Solukluk ve morarma lösemi belirtisi olabilir

Venole

Active member
Prof. Dr. Bülent Eser, löseminin halk içinde kemik iliği kanseri yahut kan kanseri ismiyle bilinen bir küme hastalığın ortak ismi olduğunu söylemiş oldu. Lösemilerde değişik niçinlerle kemik iliğinde nizam bozulduğunda birtakım kan hücrelerinin (sıklıkla lökositler, akyuvarlar) denetimsiz bir biçimde çoğaldığını aktaran Prof. Dr. Eser, “Lösemilerin süratli başlayan ve süratle ilerleyen tiplerine akut lösemiler ismi verilir. Akut lösemilerin akut myeloid lösemi (AML) ve akut lenfoblastik lösemi (ALL) olmak üzere iki tipi vardır. AML her yaşta görülmekle bir arada çocukluk çağında daha azken 60 yaş üzerinde daha sık gözlenir. ALL ise çocukluk çağında daha sık gözlenirken yaşlılarda daha azdır. Türkiye’de her yıl yaklaşık 4 bin 250 civarı yeni teşhis akut lösemi olayı görülme ihtimali vardır” diye konuştu.

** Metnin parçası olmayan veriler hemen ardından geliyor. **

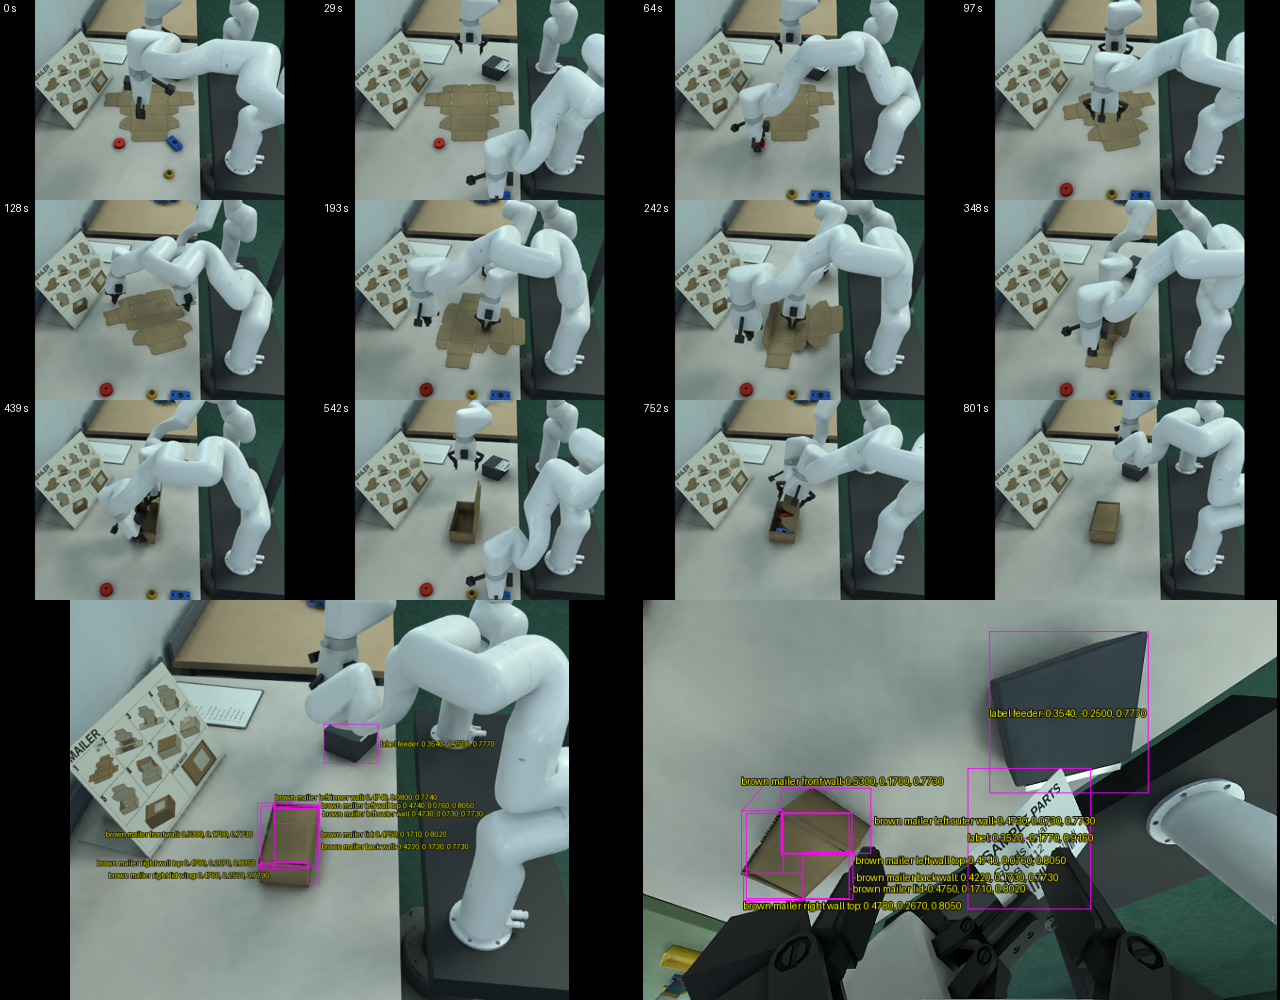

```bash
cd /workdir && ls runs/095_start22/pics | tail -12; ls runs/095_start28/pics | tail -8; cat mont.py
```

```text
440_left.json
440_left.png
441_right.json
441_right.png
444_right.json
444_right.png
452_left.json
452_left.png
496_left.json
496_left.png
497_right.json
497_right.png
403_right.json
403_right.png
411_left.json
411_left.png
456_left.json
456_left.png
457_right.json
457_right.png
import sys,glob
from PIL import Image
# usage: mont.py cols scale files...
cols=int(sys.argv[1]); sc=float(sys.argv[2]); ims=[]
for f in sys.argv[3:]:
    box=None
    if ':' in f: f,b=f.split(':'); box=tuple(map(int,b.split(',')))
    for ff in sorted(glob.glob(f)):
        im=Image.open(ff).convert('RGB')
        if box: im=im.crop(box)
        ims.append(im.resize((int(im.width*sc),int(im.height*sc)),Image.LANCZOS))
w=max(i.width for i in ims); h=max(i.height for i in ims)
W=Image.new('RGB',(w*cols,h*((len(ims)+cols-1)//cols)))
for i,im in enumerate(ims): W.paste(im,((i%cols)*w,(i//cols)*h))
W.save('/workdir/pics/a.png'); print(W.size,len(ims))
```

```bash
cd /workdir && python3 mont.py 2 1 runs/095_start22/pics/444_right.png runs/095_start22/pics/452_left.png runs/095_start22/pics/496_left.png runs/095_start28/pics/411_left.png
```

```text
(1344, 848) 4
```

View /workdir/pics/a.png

Çabuk yorulma ve çok halsizlik görülebilir

Lösemilerde en sık görülen belirtilerin olağan kan hücrelerinin sayı ve fonksiyonlarının bozulmasıyla bağlantılı olduğunu belirten Prof. Dr. Eser, şu biçimde dedi:

“Kırmızı kan hücreleri (eritrosit, alyuvar) azalınca kansızlık (anemi) dediğimiz durum oluşur ki bu durumda hastada çok halsizlik, çabuk yorulma, çarpıntı, nefes darlığı, yüzde ve bedende genel bir solukluk hali gözlenir. Kan pulcuklarının (trombositler) azalmasına bağlı olarak deride morarmalar, deri içi kanamalar, burun kanaması, iç organ kanamaları ve bunlara bağlı şikâyetler oluşabilir. Beyaz kan hücrelerinin (lökosit, akyuvar) işlevlerinin bozulmasına bağlı yüksek ateş, yinelayan ve ağır enfeksiyonlar gözlenebilir. Beyaz kan hücrelerinin sayısı fazlaca artarsa bunun sonucunda beyin ve kalp damarları dâhil damar tıkanıklığı belirtileri oluşabilir. Kemik iliğinde ziyanlı hücrelerin çok çoğalmasına bağlı olarak yaygın kemik ağrıları gözlenebilir. Göğüs kemiği, diz ve ayak bileği içinde bulunan kaval kemiği üzere deriye yakın yerleşen kemikler üzerine hafifçeçe dokunulduğunda bile hayli önemli ağrılar oluşabilir. Kemik ağrıları lösemili çocuklarda erişkinlere nazaran hayli daha besbellidir.”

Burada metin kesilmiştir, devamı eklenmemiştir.